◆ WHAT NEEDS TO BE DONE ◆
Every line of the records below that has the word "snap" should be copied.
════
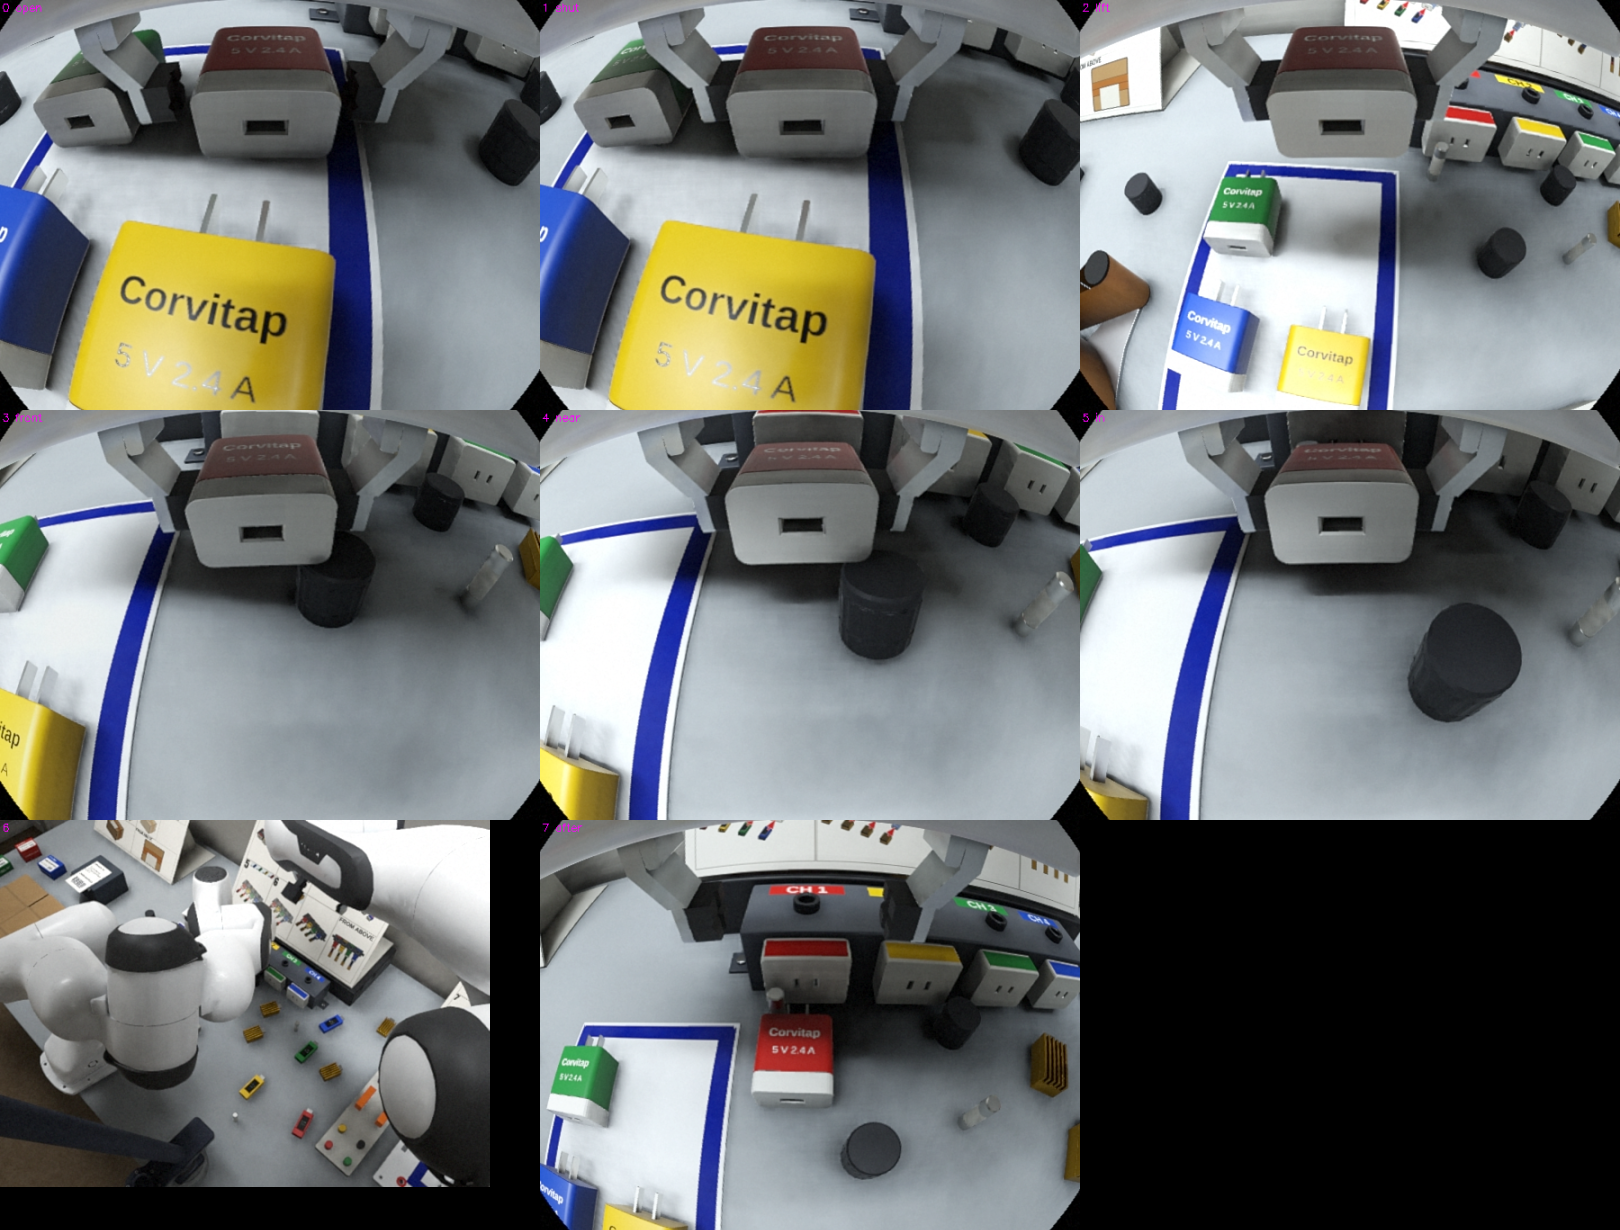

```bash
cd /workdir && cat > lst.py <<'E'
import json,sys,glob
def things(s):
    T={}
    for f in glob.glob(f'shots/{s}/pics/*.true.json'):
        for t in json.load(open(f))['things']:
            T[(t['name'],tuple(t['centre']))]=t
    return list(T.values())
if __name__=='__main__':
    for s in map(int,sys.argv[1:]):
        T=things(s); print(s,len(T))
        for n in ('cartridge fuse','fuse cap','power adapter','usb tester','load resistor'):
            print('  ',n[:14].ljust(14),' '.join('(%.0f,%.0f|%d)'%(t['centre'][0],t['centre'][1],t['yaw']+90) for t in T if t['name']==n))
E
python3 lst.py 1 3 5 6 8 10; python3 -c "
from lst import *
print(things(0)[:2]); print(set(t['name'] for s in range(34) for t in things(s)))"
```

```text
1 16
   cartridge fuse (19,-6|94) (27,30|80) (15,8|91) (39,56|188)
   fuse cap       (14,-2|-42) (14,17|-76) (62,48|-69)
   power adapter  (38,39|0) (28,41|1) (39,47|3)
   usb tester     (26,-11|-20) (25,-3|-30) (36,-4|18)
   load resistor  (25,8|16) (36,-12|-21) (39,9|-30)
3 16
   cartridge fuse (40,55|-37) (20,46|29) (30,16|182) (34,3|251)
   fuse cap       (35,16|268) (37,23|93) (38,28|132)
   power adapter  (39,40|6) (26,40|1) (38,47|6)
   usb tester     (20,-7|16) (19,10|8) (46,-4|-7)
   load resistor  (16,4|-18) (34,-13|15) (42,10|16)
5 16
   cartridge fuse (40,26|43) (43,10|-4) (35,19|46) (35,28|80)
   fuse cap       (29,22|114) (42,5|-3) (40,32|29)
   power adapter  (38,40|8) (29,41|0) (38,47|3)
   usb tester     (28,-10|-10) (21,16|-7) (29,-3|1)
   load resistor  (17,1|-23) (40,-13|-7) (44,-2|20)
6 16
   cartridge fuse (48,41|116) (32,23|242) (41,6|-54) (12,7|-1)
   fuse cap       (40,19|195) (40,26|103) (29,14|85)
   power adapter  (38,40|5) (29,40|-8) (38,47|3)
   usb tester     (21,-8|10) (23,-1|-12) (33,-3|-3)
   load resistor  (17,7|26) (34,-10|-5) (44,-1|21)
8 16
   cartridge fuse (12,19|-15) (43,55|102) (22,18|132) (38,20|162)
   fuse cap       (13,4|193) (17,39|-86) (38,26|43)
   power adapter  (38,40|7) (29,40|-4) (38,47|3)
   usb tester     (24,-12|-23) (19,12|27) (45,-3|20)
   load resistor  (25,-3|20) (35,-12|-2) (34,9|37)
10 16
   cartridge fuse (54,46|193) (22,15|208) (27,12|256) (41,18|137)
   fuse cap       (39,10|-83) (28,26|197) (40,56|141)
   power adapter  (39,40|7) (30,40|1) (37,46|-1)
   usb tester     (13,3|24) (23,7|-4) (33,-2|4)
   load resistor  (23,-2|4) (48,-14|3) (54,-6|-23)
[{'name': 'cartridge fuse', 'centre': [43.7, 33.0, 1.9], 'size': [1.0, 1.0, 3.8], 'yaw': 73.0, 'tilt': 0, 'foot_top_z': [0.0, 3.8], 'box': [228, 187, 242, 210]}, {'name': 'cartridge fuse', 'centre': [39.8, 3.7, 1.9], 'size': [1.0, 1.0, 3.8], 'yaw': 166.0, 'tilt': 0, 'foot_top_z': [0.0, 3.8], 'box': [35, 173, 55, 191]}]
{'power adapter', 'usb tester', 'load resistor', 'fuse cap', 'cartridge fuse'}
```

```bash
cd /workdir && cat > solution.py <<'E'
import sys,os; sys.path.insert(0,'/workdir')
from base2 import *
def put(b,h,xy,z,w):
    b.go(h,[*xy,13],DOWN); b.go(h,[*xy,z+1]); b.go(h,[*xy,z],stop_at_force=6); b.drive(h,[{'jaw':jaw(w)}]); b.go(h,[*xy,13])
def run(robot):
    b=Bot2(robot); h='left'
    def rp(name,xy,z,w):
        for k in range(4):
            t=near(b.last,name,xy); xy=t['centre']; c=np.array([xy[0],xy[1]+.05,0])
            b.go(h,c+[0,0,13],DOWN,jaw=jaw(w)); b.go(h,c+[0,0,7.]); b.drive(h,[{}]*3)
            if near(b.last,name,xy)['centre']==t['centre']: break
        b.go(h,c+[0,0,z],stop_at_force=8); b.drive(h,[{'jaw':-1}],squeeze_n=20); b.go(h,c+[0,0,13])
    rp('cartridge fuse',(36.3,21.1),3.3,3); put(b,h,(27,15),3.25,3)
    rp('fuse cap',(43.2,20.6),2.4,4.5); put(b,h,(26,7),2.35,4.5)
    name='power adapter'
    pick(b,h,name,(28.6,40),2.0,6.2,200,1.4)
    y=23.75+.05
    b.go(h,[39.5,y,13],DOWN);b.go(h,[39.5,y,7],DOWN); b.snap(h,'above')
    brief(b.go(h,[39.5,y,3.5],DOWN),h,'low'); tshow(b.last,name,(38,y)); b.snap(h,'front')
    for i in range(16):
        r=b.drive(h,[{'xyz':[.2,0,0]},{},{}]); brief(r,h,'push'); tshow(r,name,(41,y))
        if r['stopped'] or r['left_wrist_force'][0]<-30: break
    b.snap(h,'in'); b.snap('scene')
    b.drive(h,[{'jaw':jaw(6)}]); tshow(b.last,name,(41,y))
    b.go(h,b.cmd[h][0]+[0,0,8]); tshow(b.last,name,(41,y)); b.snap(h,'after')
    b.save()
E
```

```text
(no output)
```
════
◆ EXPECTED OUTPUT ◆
    b.go(h,[39.5,y,13],DOWN);b.go(h,[39.5,y,7],DOWN); b.snap(h,'above')
    brief(b.go(h,[39.5,y,3.5],DOWN),h,'low'); tshow(b.last,name,(38,y)); b.snap(h,'front')
    b.snap(h,'in'); b.snap('scene')
    b.go(h,b.cmd[h][0]+[0,0,8]); tshow(b.last,name,(41,y)); b.snap(h,'after')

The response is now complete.